Sabtu, 30 Mei 2009

Tamatnya Ideologi dan Latar Belakang


ADA kecenderungan yang sangat kuat bahwa ideologi sudah tamat riwayatnya. Itulah kecenderungan yang terjadi dalam konteks mencari wakil presiden yang sedang giat-giatnya dilakukan elite partai. Proses masih terus berjalan, tetapi kecenderungan itu sudah dapat dilihat.

Pencalonan SBY menjadi presiden dari Partai Demokrat kiranya akan didukung empat partai yang berbasiskan Islam, yaitu PKB, PKS, PAN, dan PBB, serta partai berbasiskan Kristen PDS.
Sementara itu, calon presiden Megawati Soekarnoputri yang diusung PDI Perjuangan akan berkoalisi dengan Gerindra dan Hanura serta banyak disebut dengan PPP yang berlambang Kabah. Bila itu yang terjadi, itulah perkawinan paham kebangsaan dengan Islam.

Bagaimana dengan calon presiden Jusuf Kalla yang dijagokan Partai Golkar? Sampai kemarin belum jelas Golkar akan berkoalisi dengan partai apa.

JK telah bertemu dengan Megawati dan Prabowo, tetapi belum ada tanda-tanda terjadi koalisi.
Yang jelas, sulitnya mendapatkan 25% suara rakyat atau 20% kursi DPR menyebabkan koalisi untuk mencari cawapres menjadi cair dan longgar.

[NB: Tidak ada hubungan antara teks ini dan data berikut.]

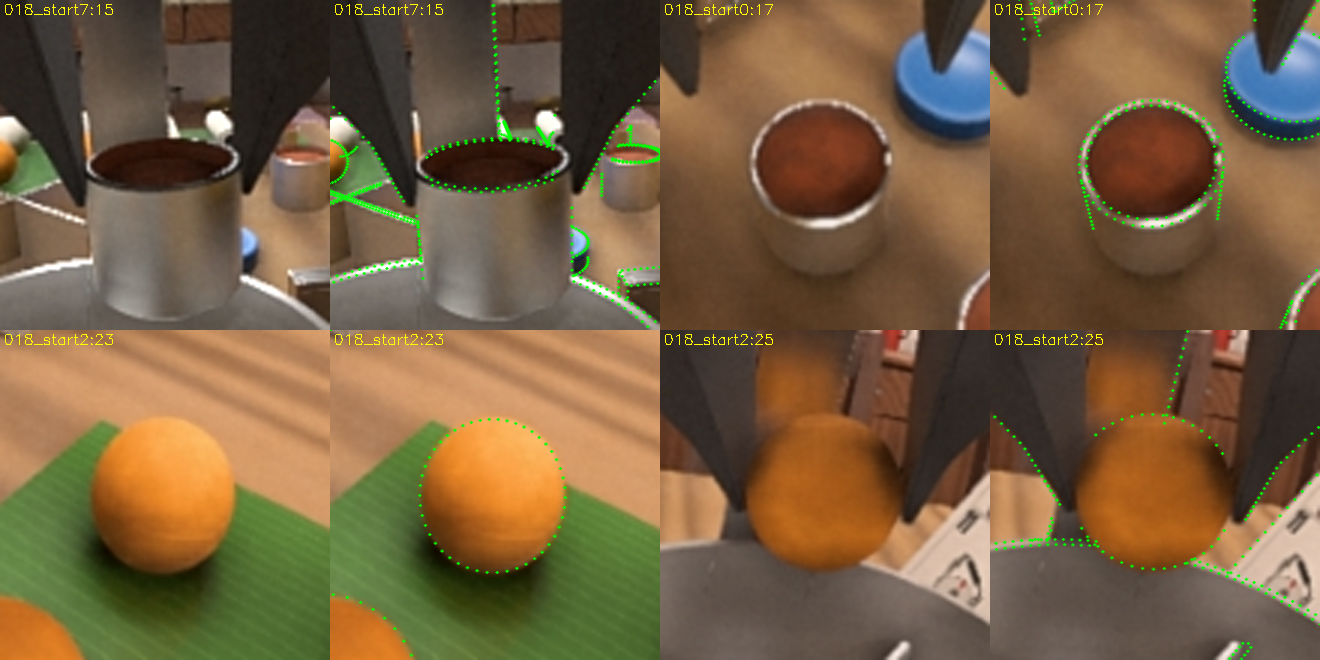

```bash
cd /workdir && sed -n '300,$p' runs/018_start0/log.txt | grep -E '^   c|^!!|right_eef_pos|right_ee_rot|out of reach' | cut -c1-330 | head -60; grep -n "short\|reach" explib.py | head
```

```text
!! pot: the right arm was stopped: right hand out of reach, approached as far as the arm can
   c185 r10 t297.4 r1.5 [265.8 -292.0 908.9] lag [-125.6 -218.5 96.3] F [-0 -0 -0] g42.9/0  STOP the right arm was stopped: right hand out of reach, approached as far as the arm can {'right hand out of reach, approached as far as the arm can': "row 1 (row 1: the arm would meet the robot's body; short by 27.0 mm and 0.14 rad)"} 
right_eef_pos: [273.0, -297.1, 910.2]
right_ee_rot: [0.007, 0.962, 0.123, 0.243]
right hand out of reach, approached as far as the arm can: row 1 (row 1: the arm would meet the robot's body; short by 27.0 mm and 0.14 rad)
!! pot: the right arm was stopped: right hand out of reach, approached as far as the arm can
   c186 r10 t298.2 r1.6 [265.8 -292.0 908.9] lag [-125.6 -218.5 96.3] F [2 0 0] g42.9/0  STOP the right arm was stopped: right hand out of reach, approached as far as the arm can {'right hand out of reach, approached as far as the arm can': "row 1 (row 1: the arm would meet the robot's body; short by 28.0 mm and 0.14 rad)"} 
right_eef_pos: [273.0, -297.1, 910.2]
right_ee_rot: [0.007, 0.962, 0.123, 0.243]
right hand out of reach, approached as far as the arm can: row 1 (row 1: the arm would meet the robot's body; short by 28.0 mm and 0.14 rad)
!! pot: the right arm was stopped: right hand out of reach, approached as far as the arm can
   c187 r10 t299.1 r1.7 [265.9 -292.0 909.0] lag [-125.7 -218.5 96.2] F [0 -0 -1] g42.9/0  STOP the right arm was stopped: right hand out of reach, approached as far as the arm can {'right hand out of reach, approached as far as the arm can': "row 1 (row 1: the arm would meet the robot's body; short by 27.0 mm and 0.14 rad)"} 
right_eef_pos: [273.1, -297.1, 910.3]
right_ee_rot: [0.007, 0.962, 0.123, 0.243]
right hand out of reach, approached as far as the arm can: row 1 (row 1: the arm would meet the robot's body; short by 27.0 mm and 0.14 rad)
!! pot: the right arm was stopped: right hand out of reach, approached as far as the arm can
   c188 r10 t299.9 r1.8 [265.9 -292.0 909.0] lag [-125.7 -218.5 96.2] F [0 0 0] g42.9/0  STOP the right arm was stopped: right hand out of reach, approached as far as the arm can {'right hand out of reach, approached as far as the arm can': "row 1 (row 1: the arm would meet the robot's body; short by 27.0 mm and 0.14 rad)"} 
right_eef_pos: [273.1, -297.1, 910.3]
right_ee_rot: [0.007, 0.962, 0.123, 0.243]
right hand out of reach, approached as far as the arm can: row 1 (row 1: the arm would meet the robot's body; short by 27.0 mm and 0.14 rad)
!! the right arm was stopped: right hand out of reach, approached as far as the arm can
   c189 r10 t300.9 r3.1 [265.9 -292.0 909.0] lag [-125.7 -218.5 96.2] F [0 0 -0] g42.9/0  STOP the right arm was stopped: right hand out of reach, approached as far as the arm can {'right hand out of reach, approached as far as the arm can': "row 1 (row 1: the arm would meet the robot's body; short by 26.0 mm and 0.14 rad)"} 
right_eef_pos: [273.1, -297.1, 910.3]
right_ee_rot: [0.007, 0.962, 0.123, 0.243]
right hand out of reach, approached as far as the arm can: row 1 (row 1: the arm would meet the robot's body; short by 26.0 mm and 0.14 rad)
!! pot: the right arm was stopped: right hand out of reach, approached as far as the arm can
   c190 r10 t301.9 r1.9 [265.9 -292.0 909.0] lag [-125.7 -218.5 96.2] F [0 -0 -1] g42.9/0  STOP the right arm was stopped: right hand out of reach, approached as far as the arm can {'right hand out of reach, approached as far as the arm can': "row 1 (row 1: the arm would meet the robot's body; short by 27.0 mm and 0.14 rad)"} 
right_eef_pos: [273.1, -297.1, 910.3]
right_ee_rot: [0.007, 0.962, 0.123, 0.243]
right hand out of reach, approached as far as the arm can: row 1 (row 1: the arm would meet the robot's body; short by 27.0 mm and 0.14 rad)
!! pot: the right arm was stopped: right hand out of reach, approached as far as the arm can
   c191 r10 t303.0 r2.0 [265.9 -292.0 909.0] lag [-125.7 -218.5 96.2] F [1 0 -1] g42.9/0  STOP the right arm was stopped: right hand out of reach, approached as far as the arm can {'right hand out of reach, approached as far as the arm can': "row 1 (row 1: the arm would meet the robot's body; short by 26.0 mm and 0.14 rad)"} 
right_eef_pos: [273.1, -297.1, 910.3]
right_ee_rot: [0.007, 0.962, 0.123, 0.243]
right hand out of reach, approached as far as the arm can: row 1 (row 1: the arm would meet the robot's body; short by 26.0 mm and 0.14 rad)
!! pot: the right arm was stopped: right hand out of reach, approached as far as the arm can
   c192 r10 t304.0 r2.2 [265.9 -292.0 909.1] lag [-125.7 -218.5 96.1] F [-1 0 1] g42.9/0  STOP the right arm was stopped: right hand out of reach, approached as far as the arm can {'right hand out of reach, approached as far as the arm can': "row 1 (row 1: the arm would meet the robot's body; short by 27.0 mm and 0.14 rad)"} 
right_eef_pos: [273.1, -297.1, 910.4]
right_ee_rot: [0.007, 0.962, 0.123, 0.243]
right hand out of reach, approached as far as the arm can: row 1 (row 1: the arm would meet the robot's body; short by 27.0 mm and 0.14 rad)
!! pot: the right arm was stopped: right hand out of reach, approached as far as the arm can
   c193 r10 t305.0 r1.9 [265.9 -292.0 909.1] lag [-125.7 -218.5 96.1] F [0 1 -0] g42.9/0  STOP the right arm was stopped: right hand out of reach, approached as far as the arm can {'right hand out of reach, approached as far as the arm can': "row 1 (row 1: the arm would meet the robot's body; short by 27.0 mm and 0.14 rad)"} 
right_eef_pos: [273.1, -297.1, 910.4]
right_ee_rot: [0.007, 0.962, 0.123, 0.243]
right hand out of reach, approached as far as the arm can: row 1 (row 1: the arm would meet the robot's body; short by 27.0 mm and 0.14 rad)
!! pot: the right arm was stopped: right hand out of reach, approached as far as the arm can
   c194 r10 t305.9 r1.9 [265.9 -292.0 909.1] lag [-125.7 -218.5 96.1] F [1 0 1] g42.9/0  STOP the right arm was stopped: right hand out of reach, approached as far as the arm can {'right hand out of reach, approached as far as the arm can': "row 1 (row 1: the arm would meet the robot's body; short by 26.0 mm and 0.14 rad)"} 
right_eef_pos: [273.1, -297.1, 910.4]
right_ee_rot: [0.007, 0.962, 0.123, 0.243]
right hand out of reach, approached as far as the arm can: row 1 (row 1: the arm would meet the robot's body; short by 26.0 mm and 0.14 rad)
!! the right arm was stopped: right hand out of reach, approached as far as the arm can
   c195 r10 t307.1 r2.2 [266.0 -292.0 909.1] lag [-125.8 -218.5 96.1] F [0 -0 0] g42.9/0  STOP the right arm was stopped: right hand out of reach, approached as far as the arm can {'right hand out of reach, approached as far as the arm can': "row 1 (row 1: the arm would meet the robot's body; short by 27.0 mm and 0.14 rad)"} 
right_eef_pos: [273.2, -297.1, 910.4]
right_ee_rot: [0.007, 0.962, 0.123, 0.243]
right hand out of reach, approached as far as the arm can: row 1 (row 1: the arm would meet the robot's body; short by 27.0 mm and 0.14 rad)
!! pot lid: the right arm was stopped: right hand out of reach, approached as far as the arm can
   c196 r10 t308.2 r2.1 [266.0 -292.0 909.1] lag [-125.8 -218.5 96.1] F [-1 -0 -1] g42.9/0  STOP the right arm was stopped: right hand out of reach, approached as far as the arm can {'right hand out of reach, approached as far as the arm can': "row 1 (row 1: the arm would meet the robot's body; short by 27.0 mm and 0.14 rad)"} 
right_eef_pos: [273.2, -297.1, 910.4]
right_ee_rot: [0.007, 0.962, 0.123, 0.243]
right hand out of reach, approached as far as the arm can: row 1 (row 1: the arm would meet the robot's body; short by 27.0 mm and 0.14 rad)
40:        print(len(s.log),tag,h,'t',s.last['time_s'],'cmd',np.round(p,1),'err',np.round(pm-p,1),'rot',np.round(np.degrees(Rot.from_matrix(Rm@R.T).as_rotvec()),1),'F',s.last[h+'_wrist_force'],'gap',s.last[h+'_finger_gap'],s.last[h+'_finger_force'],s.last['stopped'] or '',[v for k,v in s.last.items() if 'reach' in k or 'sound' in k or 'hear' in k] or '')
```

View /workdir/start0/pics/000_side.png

Gejala umum yang muncul ke permukaan adalah pengelompokan parpol-parpol dalam koalisi tidak lagi terikat kepada kesamaan ideologi. Partai-partai atau tokoh-tokoh yang berbeda secara ideologis ternyata tidak memiliki hambatan berkoalisi untuk mengusung kepentingan yang sama.
Bahkan, latar belakang sejarah yang berlawanan pun tidak menjadi perkara. Itulah yang mengundang banyak pertanyaan.

Dalam gerbong yang mengusung incumbent SBY sebagai capres misalnya, ada Partai Demokrat, PKS, dan PDS yang dalam konteks ideologis sesungguhnya terpaut jarak cukup jauh. Namun, perbedaan itu tidak menghalangi partai-partai tersebut untuk berkoalisi.

Koalisi Megawati dan Prabowo adalah koalisi dua latar belakang yang saling berseberangan. Soemitro Djojohadikusumo adalah ayah Prabowo yang merupakan 'musuh politik' Bung Karno yang adalah ayah Megawati.

Ayah keduanya berseberangan secara politik, tetapi kini pada generasi anak, ternyata dapat bertemu dan bersatu untuk mengusung kepentingan bersama. Pertanyaannya adalah mengapa partai-partai atau tokoh-tokoh yang secara ideologis dan latar belakang sejatinya ibarat air dan minyak itu dapat berkumpul dalam sebuah koalisi? Tidakkah yang sepenuhnya bekerja semata pragmatisme? Demi kepentingan sesaat, ideologi partai dapat disingkirkan.

Demi memperoleh kursi kabinet, perbedaan dapat dilupakan. Pertanyaannya adalah berapa lama kekompakan itu bisa bertahan? Kabinet Indonesia Bersatu tentu saja dapat menjadi bukti bahwa koalisi rapuh karena terlalu banyak yang diakomodasi tanpa mempersoalkan platform.

Koalisi yang sehat adalah koalisi yang didasarkan pada kesamaan platform. Bisakah kesamaan platform itu dibentuk secara mendadak? Singkatnya, pemilu presiden kali ini jelas sebuah medan persaingan yang unik. Yaitu tidak soal siapa berkoalisi dengan apa dan siapa, yang penting bisa menang menjadi presiden.